A symposium there focused on the recent randomized, controlled COORDINATE-Diabetes trial, which investigated a multipronged educational intervention in 43 U.S. cardiology clinics aimed at improving prescribing of guideline-recommended treatments for people with both type 2 diabetes and cardiovascular disease. Compared with clinics that were randomly assigned to offer usual care, the intervention significantly increased recommended prescribing of high-intensity statins, angiotensin-converting enzyme inhibitors or angiotensin receptor blockers (ARBs), and sodium-glucose cotransporter 2 (SGLT2) inhibitors and/or glucagonlike peptide 1 receptor agonists (GLP-1 agonists).

COORDINATE-Diabetes was aimed at cardiologists, who typically see these patients more often than do endocrinologists. However, the results are relevant to all health care providers involved in the care of those with type 2 diabetes, speakers argued at the ADA symposium.

“This is a cardiology study. I think it’s safe to say that not too many of you in the room are cardiologists. So why would you care about the results of the COORDINATE study?” said Ildiko Lingvay, MD, of the University of Texas Southwestern Medical Center, Dallas.

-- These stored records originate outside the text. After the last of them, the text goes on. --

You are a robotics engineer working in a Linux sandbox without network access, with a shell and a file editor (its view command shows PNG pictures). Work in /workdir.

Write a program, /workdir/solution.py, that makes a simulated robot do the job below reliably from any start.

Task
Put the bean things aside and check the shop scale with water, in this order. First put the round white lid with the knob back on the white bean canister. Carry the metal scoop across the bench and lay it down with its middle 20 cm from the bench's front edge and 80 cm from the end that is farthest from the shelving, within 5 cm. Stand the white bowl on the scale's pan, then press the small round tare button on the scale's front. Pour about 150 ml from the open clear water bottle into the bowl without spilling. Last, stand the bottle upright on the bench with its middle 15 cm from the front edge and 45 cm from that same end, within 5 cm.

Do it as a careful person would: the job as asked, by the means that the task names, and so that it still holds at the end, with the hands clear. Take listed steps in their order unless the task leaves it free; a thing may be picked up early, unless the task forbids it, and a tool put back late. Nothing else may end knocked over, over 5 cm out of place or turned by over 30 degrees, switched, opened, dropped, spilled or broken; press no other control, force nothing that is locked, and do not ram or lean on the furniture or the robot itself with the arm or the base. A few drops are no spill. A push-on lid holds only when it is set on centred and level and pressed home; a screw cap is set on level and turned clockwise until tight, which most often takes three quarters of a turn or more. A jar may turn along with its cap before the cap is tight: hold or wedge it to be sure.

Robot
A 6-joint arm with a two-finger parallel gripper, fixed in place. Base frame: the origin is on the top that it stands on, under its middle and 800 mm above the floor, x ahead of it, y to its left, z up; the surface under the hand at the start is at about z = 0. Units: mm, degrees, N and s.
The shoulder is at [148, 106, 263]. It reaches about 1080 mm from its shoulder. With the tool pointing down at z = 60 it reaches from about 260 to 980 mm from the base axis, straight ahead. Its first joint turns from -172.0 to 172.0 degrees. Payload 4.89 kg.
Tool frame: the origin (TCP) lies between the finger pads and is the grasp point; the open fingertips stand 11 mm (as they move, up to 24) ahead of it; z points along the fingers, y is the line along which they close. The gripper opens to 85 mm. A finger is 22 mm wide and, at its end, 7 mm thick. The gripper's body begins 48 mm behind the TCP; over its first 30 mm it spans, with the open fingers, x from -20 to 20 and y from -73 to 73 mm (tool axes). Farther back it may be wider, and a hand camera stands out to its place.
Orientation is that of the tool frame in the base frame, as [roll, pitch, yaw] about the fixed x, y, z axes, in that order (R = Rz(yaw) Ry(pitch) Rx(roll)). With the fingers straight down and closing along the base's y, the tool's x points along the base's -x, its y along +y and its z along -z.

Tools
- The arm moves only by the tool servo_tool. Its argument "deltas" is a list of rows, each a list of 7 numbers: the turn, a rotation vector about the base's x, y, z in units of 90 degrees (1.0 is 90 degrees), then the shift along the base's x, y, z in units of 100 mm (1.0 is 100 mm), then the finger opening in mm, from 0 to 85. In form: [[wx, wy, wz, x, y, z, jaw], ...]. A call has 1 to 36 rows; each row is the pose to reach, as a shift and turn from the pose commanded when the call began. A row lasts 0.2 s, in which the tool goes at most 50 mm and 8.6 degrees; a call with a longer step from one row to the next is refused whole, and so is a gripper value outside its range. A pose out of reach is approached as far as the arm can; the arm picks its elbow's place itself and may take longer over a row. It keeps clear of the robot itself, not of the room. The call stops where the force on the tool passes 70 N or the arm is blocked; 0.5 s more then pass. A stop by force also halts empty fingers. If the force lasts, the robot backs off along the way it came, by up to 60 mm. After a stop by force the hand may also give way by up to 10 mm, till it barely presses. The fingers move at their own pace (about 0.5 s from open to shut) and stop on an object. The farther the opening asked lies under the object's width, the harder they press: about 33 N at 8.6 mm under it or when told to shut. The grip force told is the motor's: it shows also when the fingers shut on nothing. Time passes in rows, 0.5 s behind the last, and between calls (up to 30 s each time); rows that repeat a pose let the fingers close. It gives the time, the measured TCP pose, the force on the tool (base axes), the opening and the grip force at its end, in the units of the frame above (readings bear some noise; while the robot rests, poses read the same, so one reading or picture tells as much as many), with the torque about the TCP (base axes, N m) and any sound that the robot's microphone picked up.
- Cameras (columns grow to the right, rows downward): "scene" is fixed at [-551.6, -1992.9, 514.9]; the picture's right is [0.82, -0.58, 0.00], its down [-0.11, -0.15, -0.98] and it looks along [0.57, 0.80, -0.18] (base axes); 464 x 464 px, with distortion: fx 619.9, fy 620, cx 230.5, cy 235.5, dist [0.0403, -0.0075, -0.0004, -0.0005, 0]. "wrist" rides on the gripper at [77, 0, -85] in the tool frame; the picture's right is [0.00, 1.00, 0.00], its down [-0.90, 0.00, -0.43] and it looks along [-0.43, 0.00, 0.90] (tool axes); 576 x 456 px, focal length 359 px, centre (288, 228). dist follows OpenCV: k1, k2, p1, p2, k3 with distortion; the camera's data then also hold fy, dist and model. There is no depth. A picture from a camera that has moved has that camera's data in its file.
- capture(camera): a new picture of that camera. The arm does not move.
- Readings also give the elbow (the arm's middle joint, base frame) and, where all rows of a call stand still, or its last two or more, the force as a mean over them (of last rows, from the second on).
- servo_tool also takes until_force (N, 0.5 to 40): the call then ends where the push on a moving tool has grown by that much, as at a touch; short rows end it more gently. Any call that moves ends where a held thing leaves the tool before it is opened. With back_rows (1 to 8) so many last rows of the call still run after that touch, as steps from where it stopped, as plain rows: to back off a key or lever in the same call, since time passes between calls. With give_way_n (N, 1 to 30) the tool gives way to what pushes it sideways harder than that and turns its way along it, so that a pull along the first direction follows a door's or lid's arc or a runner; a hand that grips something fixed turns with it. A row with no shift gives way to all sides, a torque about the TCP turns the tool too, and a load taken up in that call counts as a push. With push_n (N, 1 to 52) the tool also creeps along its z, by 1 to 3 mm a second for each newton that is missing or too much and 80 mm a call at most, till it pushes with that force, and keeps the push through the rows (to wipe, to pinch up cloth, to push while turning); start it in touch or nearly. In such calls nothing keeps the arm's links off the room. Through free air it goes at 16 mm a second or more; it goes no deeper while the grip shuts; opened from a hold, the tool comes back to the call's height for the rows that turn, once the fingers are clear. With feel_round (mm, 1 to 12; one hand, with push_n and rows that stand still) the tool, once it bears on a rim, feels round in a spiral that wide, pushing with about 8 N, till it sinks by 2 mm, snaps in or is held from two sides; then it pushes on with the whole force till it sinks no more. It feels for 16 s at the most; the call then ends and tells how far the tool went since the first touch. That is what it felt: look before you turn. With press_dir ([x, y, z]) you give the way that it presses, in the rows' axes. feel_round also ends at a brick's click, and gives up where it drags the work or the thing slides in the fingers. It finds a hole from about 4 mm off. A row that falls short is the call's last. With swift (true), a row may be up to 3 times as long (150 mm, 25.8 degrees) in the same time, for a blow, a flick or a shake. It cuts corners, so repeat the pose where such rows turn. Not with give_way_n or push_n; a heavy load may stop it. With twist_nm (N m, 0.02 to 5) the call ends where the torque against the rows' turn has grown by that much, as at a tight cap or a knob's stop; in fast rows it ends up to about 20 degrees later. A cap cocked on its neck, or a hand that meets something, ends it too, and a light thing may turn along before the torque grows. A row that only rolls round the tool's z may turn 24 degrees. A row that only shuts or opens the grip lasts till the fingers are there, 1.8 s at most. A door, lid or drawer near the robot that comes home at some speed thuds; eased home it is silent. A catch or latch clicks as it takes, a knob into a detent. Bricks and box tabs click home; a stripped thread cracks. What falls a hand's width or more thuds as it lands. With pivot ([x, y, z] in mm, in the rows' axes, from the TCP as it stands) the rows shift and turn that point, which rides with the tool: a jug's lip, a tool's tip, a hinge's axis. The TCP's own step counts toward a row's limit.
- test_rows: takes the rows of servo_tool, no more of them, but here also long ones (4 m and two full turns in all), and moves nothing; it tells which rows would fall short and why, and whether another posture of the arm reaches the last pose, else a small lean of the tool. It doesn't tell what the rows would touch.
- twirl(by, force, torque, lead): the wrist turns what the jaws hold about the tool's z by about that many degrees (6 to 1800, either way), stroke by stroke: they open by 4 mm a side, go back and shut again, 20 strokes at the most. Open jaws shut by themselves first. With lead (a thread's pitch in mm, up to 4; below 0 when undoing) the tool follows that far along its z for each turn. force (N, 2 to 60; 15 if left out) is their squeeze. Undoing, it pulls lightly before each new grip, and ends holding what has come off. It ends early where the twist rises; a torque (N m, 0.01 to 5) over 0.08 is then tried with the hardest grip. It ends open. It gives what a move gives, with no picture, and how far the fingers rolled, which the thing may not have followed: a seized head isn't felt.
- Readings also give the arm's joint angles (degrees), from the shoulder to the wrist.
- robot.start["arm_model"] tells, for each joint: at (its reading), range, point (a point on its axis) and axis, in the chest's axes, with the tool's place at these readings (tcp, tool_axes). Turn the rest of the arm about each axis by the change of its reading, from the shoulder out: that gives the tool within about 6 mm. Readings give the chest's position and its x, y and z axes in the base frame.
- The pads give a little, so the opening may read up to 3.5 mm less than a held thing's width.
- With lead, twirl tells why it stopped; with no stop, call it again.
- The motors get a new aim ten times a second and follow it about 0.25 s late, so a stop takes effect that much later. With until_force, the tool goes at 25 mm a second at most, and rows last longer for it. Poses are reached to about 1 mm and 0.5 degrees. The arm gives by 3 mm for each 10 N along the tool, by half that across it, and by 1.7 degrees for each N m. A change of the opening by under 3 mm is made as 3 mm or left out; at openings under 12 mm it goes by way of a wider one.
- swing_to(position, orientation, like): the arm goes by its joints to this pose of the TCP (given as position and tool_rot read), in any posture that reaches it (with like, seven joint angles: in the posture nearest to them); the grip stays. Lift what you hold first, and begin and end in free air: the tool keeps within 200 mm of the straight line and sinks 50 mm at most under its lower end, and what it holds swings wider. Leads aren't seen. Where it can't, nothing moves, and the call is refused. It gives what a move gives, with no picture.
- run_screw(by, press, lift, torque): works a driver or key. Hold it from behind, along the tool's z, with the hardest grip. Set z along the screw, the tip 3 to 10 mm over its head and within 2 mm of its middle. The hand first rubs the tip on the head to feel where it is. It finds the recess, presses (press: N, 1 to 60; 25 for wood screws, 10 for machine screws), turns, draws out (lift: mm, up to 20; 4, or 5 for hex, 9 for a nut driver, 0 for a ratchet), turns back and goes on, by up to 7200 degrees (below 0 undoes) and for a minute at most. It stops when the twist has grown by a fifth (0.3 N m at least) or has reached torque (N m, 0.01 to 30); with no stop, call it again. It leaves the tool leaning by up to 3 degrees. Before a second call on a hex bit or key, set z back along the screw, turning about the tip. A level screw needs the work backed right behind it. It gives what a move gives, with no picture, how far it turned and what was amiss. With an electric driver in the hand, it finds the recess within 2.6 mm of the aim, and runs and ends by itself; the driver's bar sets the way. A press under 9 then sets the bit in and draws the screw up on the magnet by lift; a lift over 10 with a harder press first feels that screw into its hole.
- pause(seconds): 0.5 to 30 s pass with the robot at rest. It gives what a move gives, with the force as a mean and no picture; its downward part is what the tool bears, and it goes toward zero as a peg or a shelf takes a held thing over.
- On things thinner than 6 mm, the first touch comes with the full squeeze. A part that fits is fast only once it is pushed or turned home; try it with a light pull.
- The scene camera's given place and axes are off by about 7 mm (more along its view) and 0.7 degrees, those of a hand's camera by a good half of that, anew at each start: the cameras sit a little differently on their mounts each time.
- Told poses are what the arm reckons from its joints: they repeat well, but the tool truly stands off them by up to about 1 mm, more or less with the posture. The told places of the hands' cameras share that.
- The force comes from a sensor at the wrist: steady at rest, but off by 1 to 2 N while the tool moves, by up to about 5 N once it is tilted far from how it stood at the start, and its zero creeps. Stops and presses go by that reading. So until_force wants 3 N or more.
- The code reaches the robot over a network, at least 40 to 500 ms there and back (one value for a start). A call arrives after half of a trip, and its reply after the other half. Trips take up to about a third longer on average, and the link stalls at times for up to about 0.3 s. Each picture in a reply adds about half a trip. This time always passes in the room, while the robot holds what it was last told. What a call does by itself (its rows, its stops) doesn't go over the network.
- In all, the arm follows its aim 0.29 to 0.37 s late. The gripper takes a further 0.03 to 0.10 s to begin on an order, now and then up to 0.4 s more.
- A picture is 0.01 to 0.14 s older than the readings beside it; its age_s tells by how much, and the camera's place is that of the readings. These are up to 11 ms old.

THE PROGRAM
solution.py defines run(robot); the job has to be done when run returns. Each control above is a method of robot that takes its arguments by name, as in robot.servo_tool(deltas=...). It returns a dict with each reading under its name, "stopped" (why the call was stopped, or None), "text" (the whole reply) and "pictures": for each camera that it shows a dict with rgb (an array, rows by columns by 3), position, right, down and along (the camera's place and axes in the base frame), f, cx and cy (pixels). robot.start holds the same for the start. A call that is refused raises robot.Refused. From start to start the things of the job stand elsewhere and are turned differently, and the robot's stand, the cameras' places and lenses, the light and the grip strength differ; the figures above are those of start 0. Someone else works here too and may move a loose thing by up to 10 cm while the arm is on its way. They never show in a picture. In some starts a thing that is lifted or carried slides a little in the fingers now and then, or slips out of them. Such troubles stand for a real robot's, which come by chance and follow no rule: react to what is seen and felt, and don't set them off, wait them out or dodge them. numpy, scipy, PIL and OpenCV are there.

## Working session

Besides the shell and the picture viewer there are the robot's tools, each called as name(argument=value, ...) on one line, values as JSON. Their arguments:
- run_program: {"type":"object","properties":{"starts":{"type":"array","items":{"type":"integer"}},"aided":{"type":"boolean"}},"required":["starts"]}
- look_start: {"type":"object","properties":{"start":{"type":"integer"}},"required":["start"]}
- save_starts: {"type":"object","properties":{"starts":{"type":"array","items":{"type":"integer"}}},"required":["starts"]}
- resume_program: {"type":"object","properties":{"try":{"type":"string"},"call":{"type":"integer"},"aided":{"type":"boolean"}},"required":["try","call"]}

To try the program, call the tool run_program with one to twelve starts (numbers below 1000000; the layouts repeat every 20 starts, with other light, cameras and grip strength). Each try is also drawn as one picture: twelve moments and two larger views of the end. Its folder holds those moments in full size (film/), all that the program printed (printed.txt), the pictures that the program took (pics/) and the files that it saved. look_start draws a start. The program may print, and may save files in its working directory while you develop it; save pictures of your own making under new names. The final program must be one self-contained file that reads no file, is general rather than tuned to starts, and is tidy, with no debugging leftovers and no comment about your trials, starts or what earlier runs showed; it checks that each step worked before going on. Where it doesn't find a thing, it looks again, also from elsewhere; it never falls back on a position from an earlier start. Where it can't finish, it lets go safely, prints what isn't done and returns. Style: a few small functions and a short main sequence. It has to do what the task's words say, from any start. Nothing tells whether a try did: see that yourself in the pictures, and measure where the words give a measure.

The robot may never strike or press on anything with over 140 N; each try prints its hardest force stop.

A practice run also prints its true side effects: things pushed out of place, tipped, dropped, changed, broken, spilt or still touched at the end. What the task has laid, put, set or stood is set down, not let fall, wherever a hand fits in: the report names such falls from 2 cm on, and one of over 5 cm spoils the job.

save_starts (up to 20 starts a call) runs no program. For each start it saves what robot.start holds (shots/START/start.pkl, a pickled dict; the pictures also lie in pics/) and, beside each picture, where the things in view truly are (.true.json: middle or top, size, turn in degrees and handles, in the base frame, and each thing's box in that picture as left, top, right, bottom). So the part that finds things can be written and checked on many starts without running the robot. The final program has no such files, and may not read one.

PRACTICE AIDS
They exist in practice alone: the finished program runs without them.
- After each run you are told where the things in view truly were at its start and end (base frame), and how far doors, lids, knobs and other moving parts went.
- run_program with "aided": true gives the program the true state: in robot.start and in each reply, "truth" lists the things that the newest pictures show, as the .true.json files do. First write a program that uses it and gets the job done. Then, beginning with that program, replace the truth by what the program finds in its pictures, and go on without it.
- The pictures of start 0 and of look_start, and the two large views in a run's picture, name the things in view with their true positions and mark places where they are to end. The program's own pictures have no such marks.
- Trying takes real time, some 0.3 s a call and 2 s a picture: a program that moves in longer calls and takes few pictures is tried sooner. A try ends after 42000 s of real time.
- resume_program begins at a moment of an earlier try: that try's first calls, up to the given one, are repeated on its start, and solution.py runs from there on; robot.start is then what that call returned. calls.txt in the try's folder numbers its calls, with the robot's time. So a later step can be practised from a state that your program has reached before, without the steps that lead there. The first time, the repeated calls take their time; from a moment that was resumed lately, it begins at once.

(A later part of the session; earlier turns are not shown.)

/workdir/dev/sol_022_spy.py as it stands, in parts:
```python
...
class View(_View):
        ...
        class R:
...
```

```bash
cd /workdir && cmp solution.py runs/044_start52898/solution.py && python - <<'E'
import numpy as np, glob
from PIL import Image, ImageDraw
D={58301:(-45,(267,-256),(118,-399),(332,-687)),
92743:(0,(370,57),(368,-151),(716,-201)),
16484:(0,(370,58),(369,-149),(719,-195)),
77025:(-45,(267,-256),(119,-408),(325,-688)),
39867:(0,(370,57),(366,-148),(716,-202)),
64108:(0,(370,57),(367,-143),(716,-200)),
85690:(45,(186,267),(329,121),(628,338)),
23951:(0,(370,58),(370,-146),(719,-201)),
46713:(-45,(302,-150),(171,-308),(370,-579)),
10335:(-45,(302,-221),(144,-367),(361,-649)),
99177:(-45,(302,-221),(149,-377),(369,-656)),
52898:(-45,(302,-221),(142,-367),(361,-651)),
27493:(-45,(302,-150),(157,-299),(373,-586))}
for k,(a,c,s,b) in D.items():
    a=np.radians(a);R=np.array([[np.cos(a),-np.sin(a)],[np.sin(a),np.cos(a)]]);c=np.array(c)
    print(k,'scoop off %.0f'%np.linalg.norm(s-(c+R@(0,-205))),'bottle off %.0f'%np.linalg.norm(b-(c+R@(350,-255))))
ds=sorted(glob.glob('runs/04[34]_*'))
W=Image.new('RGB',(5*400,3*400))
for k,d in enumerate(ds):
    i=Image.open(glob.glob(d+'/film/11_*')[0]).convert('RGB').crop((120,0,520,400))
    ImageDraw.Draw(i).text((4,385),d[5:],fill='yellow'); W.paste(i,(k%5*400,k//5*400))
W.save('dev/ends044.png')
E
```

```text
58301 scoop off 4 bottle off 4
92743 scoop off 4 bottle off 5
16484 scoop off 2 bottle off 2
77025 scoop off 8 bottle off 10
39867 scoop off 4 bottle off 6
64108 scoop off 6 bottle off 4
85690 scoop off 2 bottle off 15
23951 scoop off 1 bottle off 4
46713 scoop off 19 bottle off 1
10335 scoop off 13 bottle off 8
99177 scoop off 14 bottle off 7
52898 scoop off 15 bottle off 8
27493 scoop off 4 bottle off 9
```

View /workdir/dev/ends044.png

Dr. Lingvay went on to outline reasons that the COORDINATE findings apply to endocrinologists and primary care clinicians, as well as cardiologists. For one, a study from her institution that was presented at a recent internal medicine meeting showed that, among more than 10,000 patients with type 2 diabetes and cardiovascular disease, heart failure, and/or chronic kidney disease, the proportion of patients who were prescribed the appropriate guideline-indicated medications was 20.1% for those seen in primary care, 24.8% in endocrinology, 20.3% in cardiology, and 18.3% in nephrology.

“So, we [endocrinologists are] not that much better [than other specialties]” at prescribing, she noted.

Mikhail N. Kosiborod, MD, in independent commentary called the COORDINATE trial and other similar initiatives “the beginning of care transformation.”

The COORDINATE-Diabetes results were originally presented in March at the joint scientific sessions of the American College of Cardiology and the World Heart Federation. The study was simultaneously published in JAMA.
 

‘They’ve shown we can do better’

Asked to comment, Robert H. Eckel, MD, said in an interview, “I look at COORDINATE as a wake-up call to the need for multispecialty approaches to people with type 2 diabetes and cardiovascular disease. ... I think it’s a step in the door.”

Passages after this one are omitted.